Covid-19 and the Paycheck Protection Program (PPP)

Louie Lujan
4 min readMay 5, 2020

Small businesses contain half of the American work force. Now during the COVID-19 outbreak, owners are having difficulty surviving and paying employees and reopening businesses. The CARES act, the Paycheck protection program(PPP) has given $454 billion as loans to small businesses in the first round. However, the federal government’s decision on PPP was rash, bank lenders are confused with the program, and borrowers have difficulty to find lenders. Furthermore, the purpose of the program is still unclear.

According to Louie Lujan , Government Relations Director at CIMA law Group, the Treasury Department released details of PPP only hours before its opening, lenders did not have enough time to understand. The Treasury Department Secretary Steven Mnuchin claimed borrowers could receive loans within a day. This claim was absurd to lenders.

Lujan said that Loans in the first round had run out in 13 days, now we are in the process of the second round. However, the prediction of the second round is running out quickly like the first round and borrowers still need more loans. Economists predicted that at least $1 trillion loans can satisfy all borrowers.

Not only is the start of the PPP program is confusing and chaotic, it also seems unreasonable to many small businesses owners. There is one real case(case 1) that can reflect this problem. An owner has two different types of restaurant, each restaurant needs several workers. She successfully got one loan for one of her restaurants. However, the situation was embarrassing, she hesitated to take money. Under the PPP program policy, the loans can be fully forgiven only if workers continually paid from the loans for eight weeks. Of course, she, like other owners, wants the loans to be fully forgiven, then she needs to employ workers for eight weeks even if the restaurant is closed. Not surprisingly, we can see her restaurant can not be benefited from the loans. However, even workers can not be benefited. She contacted her previous employees, but they did not want to come back working for her, since these workers can get more money by staying at home compared with working for her. They are now getting unemployment benefits $600 a week and additional federal benefits included stimulus bills. She really wants this money to be used for retooling her space to earn money, but her plan is not permissible according to the PPP program’s purpose.
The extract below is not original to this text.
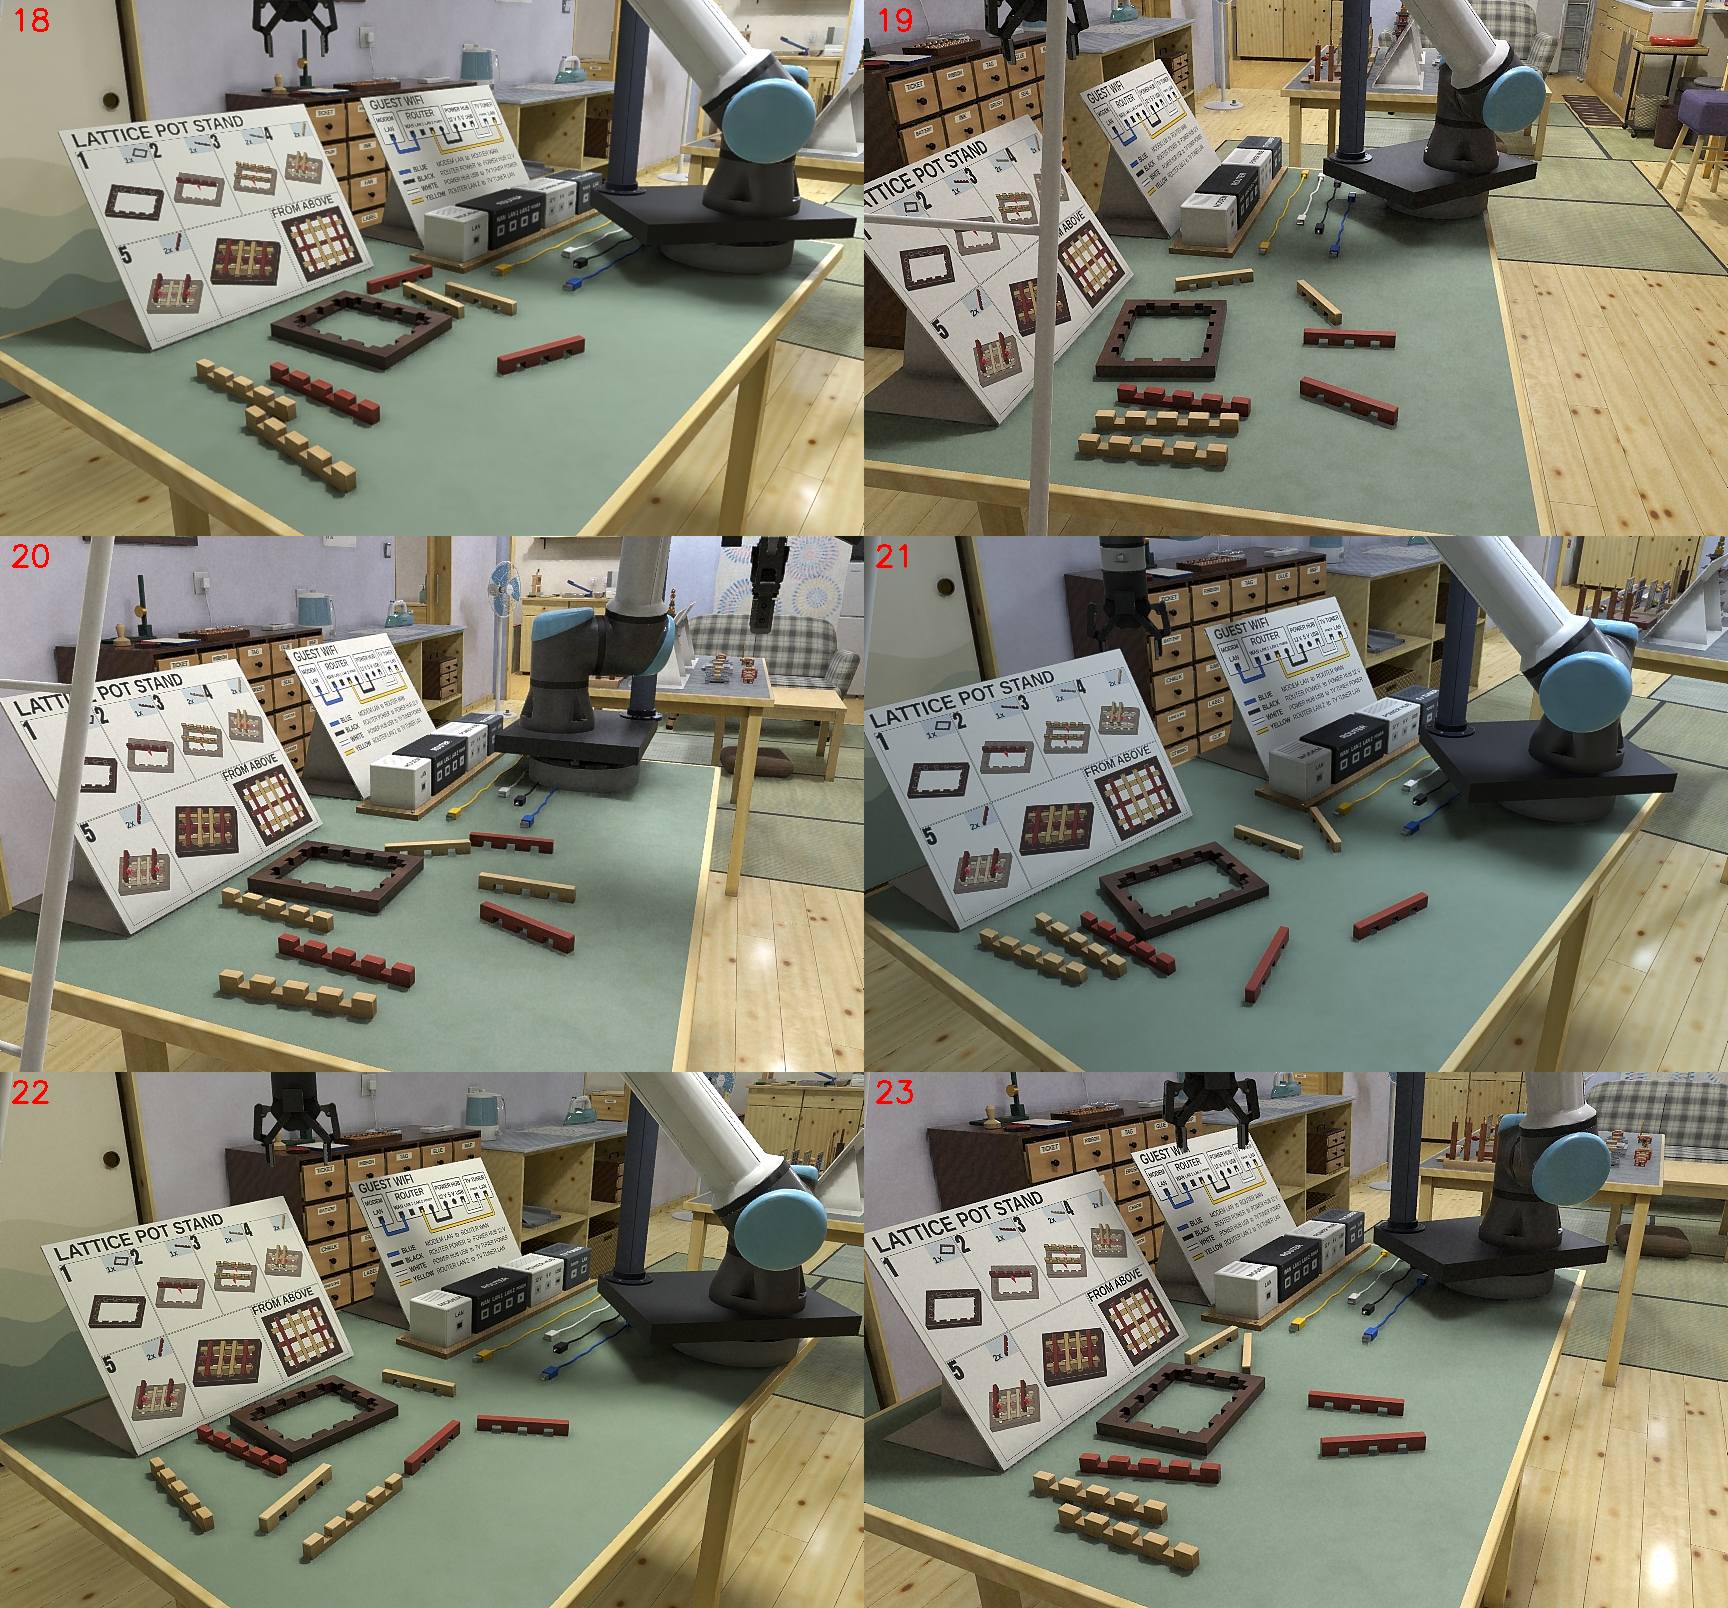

Louie Lujan indicates that some small companies indeed benefited from loans from the PPP program. In one case(case 2), the owner has a translation business with two employees in total, himself and one of his family members. He said before getting the loan, he feared he would soon run out of money to pay himself and the family member. We can see that his worry fits the purpose of the PPP program, which is letting small companies have money to pay employees in order to decrease layoffs. He successfully got less than $20,000 loans from the First National Bank. After that, two employees continually worked 8 weeks to let the loans be fully forgiven. In addition, the owner has surplus money remaining. According to the policy, the remaining money must be used for the company, and he said he planned to hire a company to design a website for him. From this case, we can see the unfairness toward more complex and larger scale small companies like the case 1 on the first policy implications paragraph. Case 2’s employees are all from family members, they can easily work 8 hours and change their wages if necessary to get $20,000 for free. No matter what, $20,000 free money can benefit them for sure. But Case 1’s owner can not do that, it does not depend on her, but on her previous employees. It is tricky that smaller scale companies have priority to get loans and benefits instead of larger scale companies, but the Treasury Department Secretary Mnuchin said the program aims to help the smallest of small businesses.

According to CIMA Law Group, the program is in its second round. The program put $310 billion in the second round. Within this $310 billion, 2.2 million pieces small businesses loans worth $175 billion had given to borrowers. There are few policies regarding to be eligible appling second round loans. 1. The Treasury Department Secretary claimed that the average size of loans should be under $79,000. 2. Three days after the beginning of the second round, money ran out quickly. So, the Small Business Administration(SBA), which operates the PPP program, claimed that lenders can only lend money to financial institutions, which are having less than $1 billion assets, and lenders can put applications on the SBA system only during 4:00pm — midnight.

Louie Lujan, Director of Government Relations at CIMA Law Group says that even the simplest loan needs several days to receive because of paperwork and going over fine print with borrowers. Since lenders, or banks have to operate the program, they have imposed their own rules instead of following the claim, which borrowers receive loans within one day. Bank of America blocked many borrowers from making its own rules; JPMorgan Chase’s borrowers found an endless long line in front of them; Wells Fargo got additional restriction from the Federal Reserve, so it told most applicants that it can not help them; Citibank waited days to begin taking applications from most of its business.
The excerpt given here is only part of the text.